Sunday, 12 October 2014

Location, Location, Location...

The flip side to adventuring is when you’re not under the ground grubbing around for coins, but out in the air, in the places where people only dream of.  I believe that more than half of any game that we ever play is enjoyable because of the scenery, no one plays because they want to go walking around Barnsley, that’s something they can do themselves, why would they want to do that in game?  People play because they want to go out to places no one’s been before, to wonderous, mythical places and see what they find there.

And so it is with me, but I always believe that the places that are so different as to be unbelievable lack a certain something when it comes to having your character run around them.  Take a look at the Labyrinth from Labyrinth, an interesting place of many different types of encounter, but when you got to the end, things got a little....

Weird...
 
And I'm not talking about Bowie's Pants, although....
Throughout the whole film, everything had been squarely rooted in things that could be possible, which for me made them all the more real, and that’s how I’ve always looked at locations when it comes to providing things for people to go running around in.

Could it be real?  Is the question that needs to be asked.

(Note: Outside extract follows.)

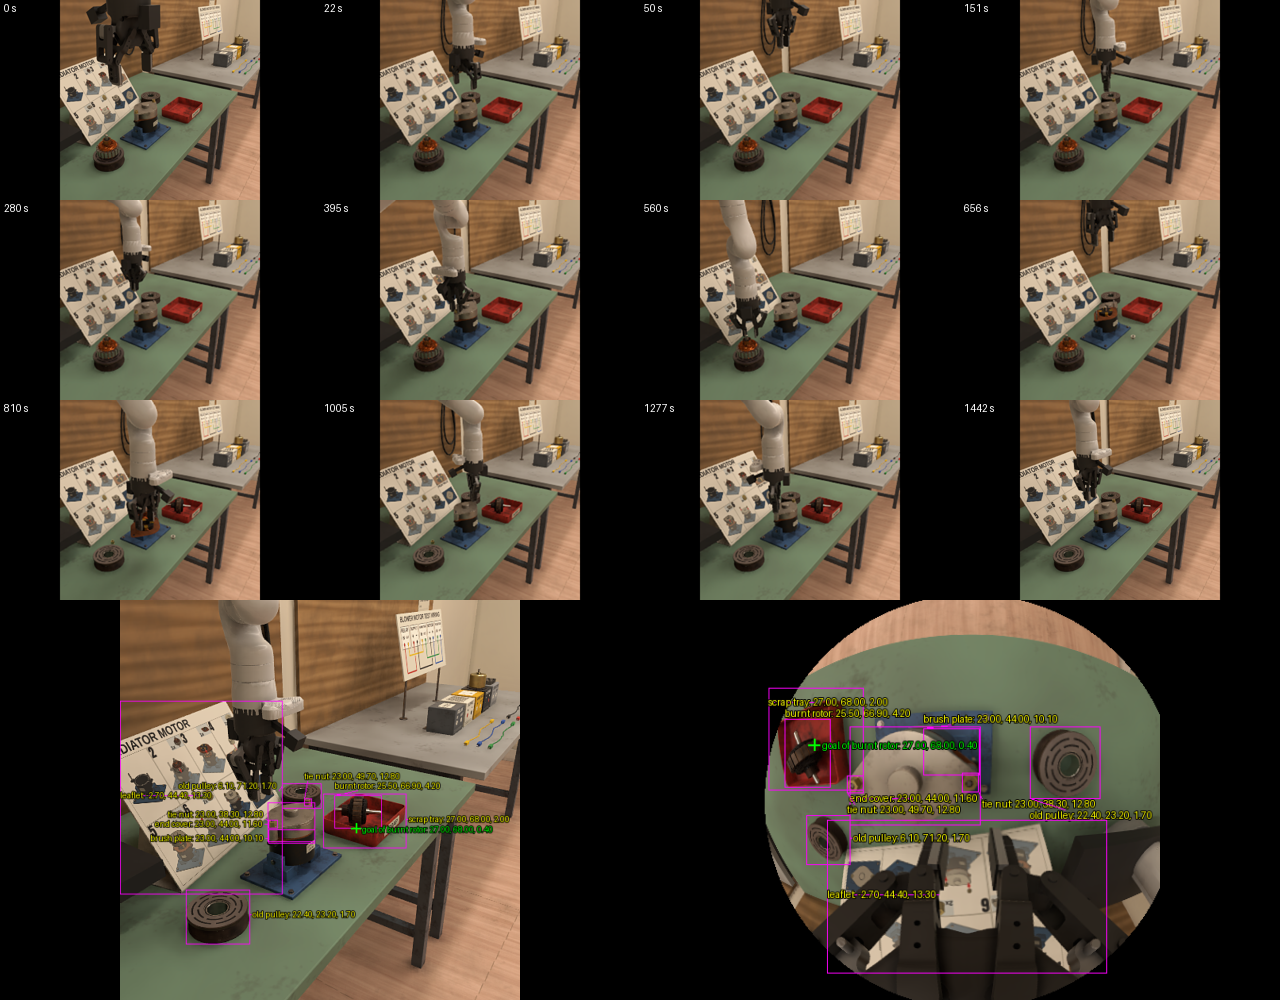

There’s plenty of inspiration out in the world, and it’s often when you look out there that you find these things, things built that probably made sense at the time, but have since been affected by time and nature in ways that were never envisaged by their creators.  Most of the time, adventurers are dealing with reasonably mundane things, so it’s important to make sure that from time to time the sense of wonder is retained, so that the whole world doesn’t seem like Search, Loot, Repeat…

For me, it’s those things that make you wonder what the creator was considering when they made it, the things that someone obviously built, but for the life of you, you can’t figure out why…

Such as completely man made islands when there’s land easily within range.


A house built in a place that would be suited to holding an emergency shelter rather than a full sized house.


Train stations that were so busy being built that they didn’t check that the trains would fit in them…


And other such places, these are the things where people were so busy proving that they could build them that they didn’t stop to ask if they should. I have impossible places in my worlds, but they’re impossible for a very good reason, and they’re very few and far between when it comes down to it.  Selvarin is known as the impossible city and takes a good number of its cues from the works of Escher, but it’s a city where an uncontrolled outbreak of magic twisted the reality within the city boundaries and continues to do so to this day.

Most places I have are simple in their nature, but the larger cities, castles, and hideouts tend to have the more mundane parts of them taken away and replaced with things that would prove unique or interesting, because if every place was built the same, the only thing you’ve got in it is different people and I know that a lot of people think that the whole of Roleplaying is about the interaction between people.  I’m not decided on that, it’s possible to involve people in a game far more when they find it interesting than when they’re just going through the motions.   

Sometimes it’s the change in circumstances that make a place interesting, a city that was built below the level of the sea that steadily sank, leaving it untouched and intact, but forever out of the reach of those who once lived there.


A Mill built in a gap between three large hills, eventually left behind because it was too difficult to move the product out and get more resources in there. 


And as with the underground things, the question is asked, what do you do with the places like this?   

Unlike the dungeons, intact buildings above ground can attract anything, because for the most part, you don’t need to have special abilities like seeing in the dark or breathing toxic air to survive down there.  You can come and go as you please, and in many cases, there’s a number of exits that you can get out of when someone does come raiding and you don’t end up barricading yourself in and hoping that they don’t have a Cave Troll…


So the question today, is what do people use for their own interesting places?